Consider the legacy method of online advertising in real-time auctions: Since guaranteed delivery contracts are sold well in advance, and at different points in time, they are not amenable to auctions because not all advertisers buy inventory during the same period of time (in this sense, it is analogous to airline ticket pricing, where not all passengers can be forced to buy tickets during the same period of time). As another example, consider traditional yield optimization methods used in the context of industries such as airlines and retail. Such methods typically model the quantity of demand at various price points, and compute self- and cross-elasticities of demand to optimize for the product prices (over a time period) such that revenue is maximized. However, computing self- and cross-elasticities of demand is only viable when a relatively small number of products (say, hundreds of products) are involved. Computing cross-elasticities for trillions of products is computationally intensive, and often impractical. Another possible (although often inadequate) pricing optimization method is to use combinatorial auctions, whereby different buyers can specify different combinations of inventory of interest (similar to different target combinations), and the problem is to find a way to allocate the inventory to buyers so as to maximize the yield. This method is not directly applicable to the problem of pricing guaranteed contracts because not all advertisers specify their requirements during the same time period. Further, such techniques typically have some computational bounds that limit application of combinatorial auctions to pricing guaranteed contracts that involve products having only tens (or possibly hundreds) of attributes.

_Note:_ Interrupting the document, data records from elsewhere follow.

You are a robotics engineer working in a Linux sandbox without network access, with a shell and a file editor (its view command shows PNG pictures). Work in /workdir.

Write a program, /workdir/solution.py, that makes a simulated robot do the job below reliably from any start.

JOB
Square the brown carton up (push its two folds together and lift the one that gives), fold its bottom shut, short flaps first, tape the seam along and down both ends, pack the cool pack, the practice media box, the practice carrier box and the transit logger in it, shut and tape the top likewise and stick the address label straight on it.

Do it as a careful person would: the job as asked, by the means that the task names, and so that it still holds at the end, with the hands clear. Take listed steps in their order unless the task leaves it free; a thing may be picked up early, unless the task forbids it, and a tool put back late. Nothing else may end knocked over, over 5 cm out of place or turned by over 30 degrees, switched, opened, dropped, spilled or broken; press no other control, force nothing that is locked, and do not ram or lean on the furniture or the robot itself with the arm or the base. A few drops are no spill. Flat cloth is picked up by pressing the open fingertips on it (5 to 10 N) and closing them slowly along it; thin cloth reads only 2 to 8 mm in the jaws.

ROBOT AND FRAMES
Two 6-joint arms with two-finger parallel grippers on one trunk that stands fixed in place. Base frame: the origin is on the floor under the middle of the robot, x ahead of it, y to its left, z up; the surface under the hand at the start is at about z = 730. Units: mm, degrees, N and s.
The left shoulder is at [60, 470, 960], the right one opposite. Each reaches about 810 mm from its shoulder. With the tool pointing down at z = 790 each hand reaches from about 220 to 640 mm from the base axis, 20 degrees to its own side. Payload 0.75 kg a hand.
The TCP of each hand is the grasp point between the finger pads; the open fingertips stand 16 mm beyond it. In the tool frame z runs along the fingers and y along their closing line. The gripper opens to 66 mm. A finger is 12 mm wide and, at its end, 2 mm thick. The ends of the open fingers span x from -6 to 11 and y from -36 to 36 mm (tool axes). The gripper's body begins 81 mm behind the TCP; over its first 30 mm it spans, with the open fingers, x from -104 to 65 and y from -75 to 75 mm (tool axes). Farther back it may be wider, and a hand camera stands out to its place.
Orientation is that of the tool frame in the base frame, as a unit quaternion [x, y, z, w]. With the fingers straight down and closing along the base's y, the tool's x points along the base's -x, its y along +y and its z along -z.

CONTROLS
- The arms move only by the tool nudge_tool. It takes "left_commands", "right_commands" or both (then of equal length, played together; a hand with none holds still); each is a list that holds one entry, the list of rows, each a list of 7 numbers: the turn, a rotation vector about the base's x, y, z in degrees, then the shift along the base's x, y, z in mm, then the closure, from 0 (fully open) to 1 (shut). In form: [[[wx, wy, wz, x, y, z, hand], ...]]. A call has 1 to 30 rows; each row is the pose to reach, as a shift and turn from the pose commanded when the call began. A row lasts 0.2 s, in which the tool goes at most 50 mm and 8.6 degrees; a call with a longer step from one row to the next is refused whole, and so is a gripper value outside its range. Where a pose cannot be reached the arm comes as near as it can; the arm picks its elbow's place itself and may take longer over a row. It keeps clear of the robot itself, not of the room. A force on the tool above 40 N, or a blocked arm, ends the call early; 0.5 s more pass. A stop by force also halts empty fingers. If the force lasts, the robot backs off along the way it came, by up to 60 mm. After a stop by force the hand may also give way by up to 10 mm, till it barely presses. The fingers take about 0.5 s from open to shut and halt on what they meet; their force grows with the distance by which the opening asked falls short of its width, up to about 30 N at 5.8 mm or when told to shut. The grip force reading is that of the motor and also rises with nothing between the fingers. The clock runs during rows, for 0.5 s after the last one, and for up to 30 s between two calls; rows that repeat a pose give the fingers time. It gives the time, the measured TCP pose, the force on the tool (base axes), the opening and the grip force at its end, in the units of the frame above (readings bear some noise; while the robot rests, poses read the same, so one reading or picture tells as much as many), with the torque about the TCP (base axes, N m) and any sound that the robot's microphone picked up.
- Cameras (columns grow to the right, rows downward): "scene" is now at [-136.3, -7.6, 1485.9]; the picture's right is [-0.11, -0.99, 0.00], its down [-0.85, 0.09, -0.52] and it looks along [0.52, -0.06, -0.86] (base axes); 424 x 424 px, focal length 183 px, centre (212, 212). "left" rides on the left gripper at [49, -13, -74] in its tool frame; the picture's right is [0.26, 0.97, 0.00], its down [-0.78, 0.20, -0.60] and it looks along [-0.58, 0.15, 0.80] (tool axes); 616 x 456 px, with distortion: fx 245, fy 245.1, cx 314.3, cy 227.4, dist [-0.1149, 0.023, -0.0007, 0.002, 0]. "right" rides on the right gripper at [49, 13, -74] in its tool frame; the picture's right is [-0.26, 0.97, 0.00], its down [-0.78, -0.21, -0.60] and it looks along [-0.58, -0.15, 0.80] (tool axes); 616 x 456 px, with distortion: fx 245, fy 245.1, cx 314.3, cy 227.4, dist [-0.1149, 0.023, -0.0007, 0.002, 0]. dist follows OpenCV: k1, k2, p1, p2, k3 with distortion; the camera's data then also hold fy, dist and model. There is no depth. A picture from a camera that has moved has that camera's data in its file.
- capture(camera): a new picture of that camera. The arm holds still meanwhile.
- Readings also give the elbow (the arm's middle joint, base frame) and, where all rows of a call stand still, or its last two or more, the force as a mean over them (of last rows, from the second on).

An advertiser might enter into a contract (e.g. with the Internet property, or with an advertising agency, or with an advertising network, etc) to purchase the desired spots for some time duration (e.g. all top spots in all impressions of the web page empirestate.com/hotels for all of 2010). Such an arrangement, and variants as used herein, is termed a contract. And, when the parties to the contract agree on terms and conditions including a specific delivery schedule (e.g. reach one million Yahoo! users during December), the contract is termed a guaranteed delivery contract.
In embodiments of the systems within environment 100, components of the additional content server perform processing such that, given an advertisement opportunity (e.g. an event predicate), processing determines which (if any) contract(s) match the advertisement opportunity. In some embodiments, the environment 100 might host a variety of modules to serve management and control operations (e.g. a auction engine server 107, a storage of contracts module 110, a forecasting module 111, a data gathering and statistics module 112, an advertisement serving module 113, an automated bidding management module 114, an admission control module 115, a guaranteed contract metadata tagging module 116, a guaranteed contract pricing module 117, etc) pertinent to serving advertisements to users, including serving ads under guaranteed delivery terms and conditions. In particular, the modules, network links, algorithms, assignment techniques, serving policies, and data structures embodied within the environment 100 might be specialized so as to perform a particular function or group of functions reliably while observing capacity and performance requirements. For example, an additional content server 108, possibly in conjunction with a guaranteed contract metadata tagging module 116, and a guaranteed contract pricing module 117, might be employed to implement a system for pricing guaranteed delivery contracts in online display advertising. In some embodiments, a guaranteed contract metadata tagging module 116 might perform operations at any moment in time, possibly in asynchrony with operations performed by a guaranteed contract pricing module 117. For example, a guaranteed contract metadata tagging module 116 might perform operations in a batch-oriented (e.g. offline) mode, while the operations performed by a guaranteed contract pricing module 117 might be performed in an on-demand (e.g. online) mode.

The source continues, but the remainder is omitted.